I always wanted to write this post. It’s about time I did.

Bullying is an extremely fucked up issue that is still ongoing. It’s amazing how such stupidity still exists in this world.

I keep reading about news on victims of bullying and how it drove them to suicide. It’s mostly about kids in school. And then the brave ones would actually stand up for themselves via a video on YouTube. Here are a few examples:


Now, I wasn’t exactly a victim of bullying myself, at least not to such dire proportions.

Here’s something that may shock you: I was a kind of a bully myself back then.

Yep. Totally fucked up and not cool at all.

I was an ass. What started out as a simple, consistent form of teasing elevated to misguided superiority over someone which only served to reflect how insecure I was as a person, student and a friend. As a result, I bullied a person who didn’t deserve it.

It’s just amazing now, as I look back and reflect. I was a major douche who deserved… well some of the bad shit in my life now.

We’re all good now, me and that guy. We’re friends now. It somehow just blew over the years as we all grew up and mellowed out.

Now… isn’t that the problem with it all?

The problem with Bullying today

Is that we think the whole issue, with every case would “blow over” and hence we let people mellow it out on its own through time.

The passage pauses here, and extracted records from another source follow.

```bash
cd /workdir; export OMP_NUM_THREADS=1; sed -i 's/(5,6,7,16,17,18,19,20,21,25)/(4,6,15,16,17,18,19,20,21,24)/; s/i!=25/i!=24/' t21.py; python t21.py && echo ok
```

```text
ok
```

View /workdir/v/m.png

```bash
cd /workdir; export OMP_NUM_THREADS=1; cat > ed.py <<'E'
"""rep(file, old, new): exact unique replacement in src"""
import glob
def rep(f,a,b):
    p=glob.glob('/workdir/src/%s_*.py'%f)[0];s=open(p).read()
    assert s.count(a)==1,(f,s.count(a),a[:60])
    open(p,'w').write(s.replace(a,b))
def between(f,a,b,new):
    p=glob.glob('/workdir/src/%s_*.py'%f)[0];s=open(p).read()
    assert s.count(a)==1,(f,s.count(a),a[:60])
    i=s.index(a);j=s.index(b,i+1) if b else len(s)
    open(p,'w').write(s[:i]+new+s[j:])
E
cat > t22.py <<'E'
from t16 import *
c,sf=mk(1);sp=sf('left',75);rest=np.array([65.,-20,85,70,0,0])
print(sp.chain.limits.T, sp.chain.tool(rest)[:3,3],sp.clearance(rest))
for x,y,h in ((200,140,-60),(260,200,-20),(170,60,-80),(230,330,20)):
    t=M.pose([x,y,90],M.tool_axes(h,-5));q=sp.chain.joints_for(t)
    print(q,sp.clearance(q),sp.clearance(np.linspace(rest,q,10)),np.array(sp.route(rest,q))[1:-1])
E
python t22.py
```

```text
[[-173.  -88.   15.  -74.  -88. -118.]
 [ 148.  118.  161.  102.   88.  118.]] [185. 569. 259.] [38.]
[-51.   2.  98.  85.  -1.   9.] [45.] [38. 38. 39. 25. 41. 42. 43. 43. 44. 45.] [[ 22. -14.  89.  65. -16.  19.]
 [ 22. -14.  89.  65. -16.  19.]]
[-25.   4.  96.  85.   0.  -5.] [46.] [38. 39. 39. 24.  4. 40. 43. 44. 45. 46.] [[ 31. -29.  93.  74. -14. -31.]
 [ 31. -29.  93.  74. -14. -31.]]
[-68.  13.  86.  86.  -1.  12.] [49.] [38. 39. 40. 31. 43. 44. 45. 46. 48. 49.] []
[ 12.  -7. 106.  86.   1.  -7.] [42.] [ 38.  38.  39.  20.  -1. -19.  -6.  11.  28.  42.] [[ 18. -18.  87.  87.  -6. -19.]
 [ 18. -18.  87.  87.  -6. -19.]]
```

Victim or bully, doesn’t matter. We let.

We want our kids to grow up, so we just conclude that victims of bullying in school should man up on their own and just let it go, as if there was no pain.

Grown ups today, who are bullied, be it low-ranking staff or spouses, are also suffering from the same thing.

There is pain. There is no love. There is no support.

Now seriously, how many victims actually feel like they are strong enough to handle it all on their own?

What we need to do about bullying

We need to make a stand.

We a need a revolution of the mind, of our consciousness so that collectively, we all look down upon it, and eventually let bullying cease to exist altogether.

It’s cheesy and cliché to say, “It first starts with us”, but yeah, it’s true.

Here’s how, but before that, here’s a video to relax first. Absorb all the shit above. I love this video. It’s funny and true. Watch, and listen carefully.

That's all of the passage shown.